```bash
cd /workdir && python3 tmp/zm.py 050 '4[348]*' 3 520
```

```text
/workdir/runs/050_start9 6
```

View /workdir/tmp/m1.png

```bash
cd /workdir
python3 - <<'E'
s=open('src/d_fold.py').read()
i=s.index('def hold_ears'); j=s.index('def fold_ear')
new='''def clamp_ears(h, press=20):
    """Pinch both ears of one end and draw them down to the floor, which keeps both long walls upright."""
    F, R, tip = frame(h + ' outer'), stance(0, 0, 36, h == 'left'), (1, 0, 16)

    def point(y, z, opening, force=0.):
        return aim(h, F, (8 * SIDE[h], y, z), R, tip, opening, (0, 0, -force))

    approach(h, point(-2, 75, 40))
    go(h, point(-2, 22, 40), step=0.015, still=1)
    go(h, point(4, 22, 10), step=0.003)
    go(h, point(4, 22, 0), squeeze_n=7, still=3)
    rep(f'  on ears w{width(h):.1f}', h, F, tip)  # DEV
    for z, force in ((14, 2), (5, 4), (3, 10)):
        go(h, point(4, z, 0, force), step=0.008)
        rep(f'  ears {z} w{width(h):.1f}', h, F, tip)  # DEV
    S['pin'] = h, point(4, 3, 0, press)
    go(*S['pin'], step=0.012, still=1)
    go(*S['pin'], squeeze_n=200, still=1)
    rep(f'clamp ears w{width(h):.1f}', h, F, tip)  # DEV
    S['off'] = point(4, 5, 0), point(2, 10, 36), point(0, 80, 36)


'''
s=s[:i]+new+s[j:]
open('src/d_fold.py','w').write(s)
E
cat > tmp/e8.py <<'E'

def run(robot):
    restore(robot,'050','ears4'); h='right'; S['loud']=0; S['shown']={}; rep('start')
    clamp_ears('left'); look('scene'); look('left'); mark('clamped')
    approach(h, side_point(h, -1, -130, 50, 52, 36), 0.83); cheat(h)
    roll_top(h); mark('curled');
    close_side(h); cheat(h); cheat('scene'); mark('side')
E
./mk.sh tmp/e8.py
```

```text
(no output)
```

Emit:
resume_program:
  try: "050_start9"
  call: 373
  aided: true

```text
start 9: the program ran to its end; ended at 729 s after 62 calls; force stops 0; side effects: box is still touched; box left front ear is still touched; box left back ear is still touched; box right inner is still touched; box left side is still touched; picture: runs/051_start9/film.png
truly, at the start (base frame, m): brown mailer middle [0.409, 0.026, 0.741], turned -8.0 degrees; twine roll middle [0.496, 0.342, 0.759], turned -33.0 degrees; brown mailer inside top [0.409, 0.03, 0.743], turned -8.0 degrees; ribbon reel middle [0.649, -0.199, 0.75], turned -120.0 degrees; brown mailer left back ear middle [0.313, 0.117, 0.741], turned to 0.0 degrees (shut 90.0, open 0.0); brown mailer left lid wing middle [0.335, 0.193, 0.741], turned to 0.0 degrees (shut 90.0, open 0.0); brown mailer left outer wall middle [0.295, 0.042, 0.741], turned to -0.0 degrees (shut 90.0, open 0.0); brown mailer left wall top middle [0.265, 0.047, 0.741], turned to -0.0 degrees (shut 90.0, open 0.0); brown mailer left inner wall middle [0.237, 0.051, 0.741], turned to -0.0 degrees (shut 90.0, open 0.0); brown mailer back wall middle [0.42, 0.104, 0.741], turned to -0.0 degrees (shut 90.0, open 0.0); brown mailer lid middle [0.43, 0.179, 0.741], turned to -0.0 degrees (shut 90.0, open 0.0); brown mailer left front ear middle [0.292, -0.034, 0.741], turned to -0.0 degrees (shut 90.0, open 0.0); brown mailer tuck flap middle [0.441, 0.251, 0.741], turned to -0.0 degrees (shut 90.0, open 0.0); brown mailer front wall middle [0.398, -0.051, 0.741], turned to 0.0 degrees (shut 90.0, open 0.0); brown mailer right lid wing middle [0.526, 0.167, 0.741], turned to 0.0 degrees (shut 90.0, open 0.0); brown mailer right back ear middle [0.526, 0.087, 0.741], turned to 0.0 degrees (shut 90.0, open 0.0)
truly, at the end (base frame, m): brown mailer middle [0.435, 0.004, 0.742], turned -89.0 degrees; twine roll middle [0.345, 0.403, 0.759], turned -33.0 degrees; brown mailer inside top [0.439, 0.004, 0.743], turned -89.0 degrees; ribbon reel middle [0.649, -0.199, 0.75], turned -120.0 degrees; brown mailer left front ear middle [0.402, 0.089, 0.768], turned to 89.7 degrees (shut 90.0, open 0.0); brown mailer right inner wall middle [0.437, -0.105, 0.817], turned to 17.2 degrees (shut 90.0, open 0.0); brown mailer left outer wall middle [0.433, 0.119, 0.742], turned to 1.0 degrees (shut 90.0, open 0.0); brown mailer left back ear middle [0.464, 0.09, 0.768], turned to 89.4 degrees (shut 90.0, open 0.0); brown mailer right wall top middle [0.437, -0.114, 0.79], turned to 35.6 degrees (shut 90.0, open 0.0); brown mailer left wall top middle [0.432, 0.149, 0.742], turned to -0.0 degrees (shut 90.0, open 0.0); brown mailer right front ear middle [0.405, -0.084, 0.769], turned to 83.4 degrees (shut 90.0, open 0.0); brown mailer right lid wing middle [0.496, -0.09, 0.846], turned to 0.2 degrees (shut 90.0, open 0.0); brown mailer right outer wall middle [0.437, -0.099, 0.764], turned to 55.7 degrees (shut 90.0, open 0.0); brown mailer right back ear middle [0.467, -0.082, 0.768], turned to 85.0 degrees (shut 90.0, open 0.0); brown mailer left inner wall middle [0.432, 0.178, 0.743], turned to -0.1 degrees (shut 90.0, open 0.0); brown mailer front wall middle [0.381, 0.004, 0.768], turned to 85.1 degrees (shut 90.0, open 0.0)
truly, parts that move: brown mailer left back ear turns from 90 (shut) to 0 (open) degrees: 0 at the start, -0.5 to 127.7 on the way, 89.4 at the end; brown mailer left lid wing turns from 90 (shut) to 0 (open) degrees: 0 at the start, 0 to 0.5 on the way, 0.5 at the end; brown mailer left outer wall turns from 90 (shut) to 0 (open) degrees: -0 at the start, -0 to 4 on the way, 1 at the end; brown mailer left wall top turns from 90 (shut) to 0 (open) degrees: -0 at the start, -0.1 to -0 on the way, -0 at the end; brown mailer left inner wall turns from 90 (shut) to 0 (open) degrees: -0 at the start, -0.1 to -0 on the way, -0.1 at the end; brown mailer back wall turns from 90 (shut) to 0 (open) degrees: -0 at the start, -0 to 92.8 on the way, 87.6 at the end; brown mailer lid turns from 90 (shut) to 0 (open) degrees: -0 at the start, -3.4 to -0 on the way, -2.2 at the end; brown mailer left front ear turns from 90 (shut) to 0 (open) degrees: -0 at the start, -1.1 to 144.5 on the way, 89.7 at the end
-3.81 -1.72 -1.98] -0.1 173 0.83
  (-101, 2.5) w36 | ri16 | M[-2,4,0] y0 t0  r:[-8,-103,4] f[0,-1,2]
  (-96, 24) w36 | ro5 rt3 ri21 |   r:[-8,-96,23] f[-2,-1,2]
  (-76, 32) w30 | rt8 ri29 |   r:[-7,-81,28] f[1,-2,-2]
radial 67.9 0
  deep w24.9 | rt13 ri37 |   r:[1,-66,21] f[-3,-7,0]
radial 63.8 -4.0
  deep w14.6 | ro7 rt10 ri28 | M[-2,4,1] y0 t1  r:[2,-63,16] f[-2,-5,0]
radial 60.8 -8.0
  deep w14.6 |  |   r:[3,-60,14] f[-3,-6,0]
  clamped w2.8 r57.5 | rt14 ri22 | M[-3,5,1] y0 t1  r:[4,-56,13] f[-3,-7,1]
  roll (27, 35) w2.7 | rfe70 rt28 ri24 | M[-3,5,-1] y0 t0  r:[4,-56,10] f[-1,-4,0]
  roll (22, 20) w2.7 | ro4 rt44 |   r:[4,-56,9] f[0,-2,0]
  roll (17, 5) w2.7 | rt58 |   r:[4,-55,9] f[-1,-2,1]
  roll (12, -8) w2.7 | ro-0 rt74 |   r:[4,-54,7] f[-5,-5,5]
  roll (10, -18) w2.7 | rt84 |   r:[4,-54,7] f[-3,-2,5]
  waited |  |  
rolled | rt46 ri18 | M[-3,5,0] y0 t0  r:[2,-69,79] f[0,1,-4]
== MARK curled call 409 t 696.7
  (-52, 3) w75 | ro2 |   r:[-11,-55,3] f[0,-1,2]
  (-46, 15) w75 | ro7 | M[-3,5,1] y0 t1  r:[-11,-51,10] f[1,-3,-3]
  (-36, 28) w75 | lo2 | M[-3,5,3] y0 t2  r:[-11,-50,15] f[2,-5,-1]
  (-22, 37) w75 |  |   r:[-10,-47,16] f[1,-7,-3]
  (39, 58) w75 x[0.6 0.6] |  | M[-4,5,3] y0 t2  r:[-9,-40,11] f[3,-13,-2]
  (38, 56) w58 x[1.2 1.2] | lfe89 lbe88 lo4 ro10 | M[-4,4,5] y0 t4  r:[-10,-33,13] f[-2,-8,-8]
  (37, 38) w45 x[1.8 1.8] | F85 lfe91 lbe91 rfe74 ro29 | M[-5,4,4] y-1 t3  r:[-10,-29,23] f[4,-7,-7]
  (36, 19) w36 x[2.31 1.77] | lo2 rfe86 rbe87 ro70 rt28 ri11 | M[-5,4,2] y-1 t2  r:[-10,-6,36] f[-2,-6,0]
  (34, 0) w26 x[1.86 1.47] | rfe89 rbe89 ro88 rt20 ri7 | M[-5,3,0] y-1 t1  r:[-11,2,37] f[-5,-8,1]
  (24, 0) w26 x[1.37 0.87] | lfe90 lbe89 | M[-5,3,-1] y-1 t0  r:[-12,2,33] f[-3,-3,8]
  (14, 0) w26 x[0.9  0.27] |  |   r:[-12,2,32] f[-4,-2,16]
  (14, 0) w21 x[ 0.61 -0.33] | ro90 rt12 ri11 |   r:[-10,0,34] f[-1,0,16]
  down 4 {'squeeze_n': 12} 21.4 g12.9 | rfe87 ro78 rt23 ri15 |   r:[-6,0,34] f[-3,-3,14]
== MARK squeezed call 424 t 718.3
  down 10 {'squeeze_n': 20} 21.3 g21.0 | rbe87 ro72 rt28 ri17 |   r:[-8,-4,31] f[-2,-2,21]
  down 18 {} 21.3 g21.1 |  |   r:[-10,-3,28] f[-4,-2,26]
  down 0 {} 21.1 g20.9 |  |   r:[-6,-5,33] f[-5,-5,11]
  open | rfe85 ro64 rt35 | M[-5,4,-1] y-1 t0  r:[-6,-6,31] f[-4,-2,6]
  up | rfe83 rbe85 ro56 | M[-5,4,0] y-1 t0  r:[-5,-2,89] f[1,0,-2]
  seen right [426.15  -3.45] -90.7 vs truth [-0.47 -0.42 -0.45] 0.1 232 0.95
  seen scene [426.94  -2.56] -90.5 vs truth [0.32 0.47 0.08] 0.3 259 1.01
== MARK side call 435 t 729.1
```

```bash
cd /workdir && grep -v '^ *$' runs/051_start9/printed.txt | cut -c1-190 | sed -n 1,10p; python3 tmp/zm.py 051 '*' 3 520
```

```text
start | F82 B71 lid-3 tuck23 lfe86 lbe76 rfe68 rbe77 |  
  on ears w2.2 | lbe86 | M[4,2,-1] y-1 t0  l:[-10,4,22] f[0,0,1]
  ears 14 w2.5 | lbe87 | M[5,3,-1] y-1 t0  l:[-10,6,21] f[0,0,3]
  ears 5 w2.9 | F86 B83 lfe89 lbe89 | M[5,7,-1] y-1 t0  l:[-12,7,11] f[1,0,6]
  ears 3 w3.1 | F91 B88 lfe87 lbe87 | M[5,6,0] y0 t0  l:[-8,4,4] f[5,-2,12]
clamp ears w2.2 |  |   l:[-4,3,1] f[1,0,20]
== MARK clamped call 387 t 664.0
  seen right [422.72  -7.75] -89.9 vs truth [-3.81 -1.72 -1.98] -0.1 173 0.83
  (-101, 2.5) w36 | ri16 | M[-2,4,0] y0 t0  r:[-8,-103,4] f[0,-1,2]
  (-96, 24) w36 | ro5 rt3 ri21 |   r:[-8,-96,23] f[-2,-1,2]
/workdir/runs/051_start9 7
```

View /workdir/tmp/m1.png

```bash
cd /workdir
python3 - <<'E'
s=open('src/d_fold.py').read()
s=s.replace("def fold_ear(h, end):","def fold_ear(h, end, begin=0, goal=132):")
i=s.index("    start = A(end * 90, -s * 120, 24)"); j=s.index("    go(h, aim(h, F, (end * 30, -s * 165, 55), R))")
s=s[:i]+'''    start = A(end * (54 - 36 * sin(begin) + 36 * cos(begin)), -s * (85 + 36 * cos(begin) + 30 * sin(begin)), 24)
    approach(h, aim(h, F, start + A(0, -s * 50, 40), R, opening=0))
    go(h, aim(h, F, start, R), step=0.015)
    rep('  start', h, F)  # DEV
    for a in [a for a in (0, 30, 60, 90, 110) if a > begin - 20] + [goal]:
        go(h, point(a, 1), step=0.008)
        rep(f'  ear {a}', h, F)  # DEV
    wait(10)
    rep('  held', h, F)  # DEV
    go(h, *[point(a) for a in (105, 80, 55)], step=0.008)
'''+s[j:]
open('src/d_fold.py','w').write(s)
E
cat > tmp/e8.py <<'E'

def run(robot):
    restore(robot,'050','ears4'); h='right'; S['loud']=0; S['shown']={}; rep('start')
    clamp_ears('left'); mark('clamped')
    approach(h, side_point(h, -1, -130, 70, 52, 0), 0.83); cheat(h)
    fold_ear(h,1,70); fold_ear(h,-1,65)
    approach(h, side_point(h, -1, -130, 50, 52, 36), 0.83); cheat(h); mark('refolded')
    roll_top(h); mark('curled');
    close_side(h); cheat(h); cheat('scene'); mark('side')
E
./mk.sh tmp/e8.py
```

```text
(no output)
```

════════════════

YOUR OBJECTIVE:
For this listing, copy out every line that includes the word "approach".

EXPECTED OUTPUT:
    approach(h, point(-2, 75, 40))
    approach(h, side_point(h, -1, -130, 50, 52, 36), 0.83); cheat(h)
    approach(h, aim(h, F, start + A(0, -s * 50, 40), R, opening=0))
    approach(h, side_point(h, -1, -130, 70, 52, 0), 0.83); cheat(h)
    approach(h, side_point(h, -1, -130, 50, 52, 36), 0.83); cheat(h); mark('refolded')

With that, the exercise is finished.